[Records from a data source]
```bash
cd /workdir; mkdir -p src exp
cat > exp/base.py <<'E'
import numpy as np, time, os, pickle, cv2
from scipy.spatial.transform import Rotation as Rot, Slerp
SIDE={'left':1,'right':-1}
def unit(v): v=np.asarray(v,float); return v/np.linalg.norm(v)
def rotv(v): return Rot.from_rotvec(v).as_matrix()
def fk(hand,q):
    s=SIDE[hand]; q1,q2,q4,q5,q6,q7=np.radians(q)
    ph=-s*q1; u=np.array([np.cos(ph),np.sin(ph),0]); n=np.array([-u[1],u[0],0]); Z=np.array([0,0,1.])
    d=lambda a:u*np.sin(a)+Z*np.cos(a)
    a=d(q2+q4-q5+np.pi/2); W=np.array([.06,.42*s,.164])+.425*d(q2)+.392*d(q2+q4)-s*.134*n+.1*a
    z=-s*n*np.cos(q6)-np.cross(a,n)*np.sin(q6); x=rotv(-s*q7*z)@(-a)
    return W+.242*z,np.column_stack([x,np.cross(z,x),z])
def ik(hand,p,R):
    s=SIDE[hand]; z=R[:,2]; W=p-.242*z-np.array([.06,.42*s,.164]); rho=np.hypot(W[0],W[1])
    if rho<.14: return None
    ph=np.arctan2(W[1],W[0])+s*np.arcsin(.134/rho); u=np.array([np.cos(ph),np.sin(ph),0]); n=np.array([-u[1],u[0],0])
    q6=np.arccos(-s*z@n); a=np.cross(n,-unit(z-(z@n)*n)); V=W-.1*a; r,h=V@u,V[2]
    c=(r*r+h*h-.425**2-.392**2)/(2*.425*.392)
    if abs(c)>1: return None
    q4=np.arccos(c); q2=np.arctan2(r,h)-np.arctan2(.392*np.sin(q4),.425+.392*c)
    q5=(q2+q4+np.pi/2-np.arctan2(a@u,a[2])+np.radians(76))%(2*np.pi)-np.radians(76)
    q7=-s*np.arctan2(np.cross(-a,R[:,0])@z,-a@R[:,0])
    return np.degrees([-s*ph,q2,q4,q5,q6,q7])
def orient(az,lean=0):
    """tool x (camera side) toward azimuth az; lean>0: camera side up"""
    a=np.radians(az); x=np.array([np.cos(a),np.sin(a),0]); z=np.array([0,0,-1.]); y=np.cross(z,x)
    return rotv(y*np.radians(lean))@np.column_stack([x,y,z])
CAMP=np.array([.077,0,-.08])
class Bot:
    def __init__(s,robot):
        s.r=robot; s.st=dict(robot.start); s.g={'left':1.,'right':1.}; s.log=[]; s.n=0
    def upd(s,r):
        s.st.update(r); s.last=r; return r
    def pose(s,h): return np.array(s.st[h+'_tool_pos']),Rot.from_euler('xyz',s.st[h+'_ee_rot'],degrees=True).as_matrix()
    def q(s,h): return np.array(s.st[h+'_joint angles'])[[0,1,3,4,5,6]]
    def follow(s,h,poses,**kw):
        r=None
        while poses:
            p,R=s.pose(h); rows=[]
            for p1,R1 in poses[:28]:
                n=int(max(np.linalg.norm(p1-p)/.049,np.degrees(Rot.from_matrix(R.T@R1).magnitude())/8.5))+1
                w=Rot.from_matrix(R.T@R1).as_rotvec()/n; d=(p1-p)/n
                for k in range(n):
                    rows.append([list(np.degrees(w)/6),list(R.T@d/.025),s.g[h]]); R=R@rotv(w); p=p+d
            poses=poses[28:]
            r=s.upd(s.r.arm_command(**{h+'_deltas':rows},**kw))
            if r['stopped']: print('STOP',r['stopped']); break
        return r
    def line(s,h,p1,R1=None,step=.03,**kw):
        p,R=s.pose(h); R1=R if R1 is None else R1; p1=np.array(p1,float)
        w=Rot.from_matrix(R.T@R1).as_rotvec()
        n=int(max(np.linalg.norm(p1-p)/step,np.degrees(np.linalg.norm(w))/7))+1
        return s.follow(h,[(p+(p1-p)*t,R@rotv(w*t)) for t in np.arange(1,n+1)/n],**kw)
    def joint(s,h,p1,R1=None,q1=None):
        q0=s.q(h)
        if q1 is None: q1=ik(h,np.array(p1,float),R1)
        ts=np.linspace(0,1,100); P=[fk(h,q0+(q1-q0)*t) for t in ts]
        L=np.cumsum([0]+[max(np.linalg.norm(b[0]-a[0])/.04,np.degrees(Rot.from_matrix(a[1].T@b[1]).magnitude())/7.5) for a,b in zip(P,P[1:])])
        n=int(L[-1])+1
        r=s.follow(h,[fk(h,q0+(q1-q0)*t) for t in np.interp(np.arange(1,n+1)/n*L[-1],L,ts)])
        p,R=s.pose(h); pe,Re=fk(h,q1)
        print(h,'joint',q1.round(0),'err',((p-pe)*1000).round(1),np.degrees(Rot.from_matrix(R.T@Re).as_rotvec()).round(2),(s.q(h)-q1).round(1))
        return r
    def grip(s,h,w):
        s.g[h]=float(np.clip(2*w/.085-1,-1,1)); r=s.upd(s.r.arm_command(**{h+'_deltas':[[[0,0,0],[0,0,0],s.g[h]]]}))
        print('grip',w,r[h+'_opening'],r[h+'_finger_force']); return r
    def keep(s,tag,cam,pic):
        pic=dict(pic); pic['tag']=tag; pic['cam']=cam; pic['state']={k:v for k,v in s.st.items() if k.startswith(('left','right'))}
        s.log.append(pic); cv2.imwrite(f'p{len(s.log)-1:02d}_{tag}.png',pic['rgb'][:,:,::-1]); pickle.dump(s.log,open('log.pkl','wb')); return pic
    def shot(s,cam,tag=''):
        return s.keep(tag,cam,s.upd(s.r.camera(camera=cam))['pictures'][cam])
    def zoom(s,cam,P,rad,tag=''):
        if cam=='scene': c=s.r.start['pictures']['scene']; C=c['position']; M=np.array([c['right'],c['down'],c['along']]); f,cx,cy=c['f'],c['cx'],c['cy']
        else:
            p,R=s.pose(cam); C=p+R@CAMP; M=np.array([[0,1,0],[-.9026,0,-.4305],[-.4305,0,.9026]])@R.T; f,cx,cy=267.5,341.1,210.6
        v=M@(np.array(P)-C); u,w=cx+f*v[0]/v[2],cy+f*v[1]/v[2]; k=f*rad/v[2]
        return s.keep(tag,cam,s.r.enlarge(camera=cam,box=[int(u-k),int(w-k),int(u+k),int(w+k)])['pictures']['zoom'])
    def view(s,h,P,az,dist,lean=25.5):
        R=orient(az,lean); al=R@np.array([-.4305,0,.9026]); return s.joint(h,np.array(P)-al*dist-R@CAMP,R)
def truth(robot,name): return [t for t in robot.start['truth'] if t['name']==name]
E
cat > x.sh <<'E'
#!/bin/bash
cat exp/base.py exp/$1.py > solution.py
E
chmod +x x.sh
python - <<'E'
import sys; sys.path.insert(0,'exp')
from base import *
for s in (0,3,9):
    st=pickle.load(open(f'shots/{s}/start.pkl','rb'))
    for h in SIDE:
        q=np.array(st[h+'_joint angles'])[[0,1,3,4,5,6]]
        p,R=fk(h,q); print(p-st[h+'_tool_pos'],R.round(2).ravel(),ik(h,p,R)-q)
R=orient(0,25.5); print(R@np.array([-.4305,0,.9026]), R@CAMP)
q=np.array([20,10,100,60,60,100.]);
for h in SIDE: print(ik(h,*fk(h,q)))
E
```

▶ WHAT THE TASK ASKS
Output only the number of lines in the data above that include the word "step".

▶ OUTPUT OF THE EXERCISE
2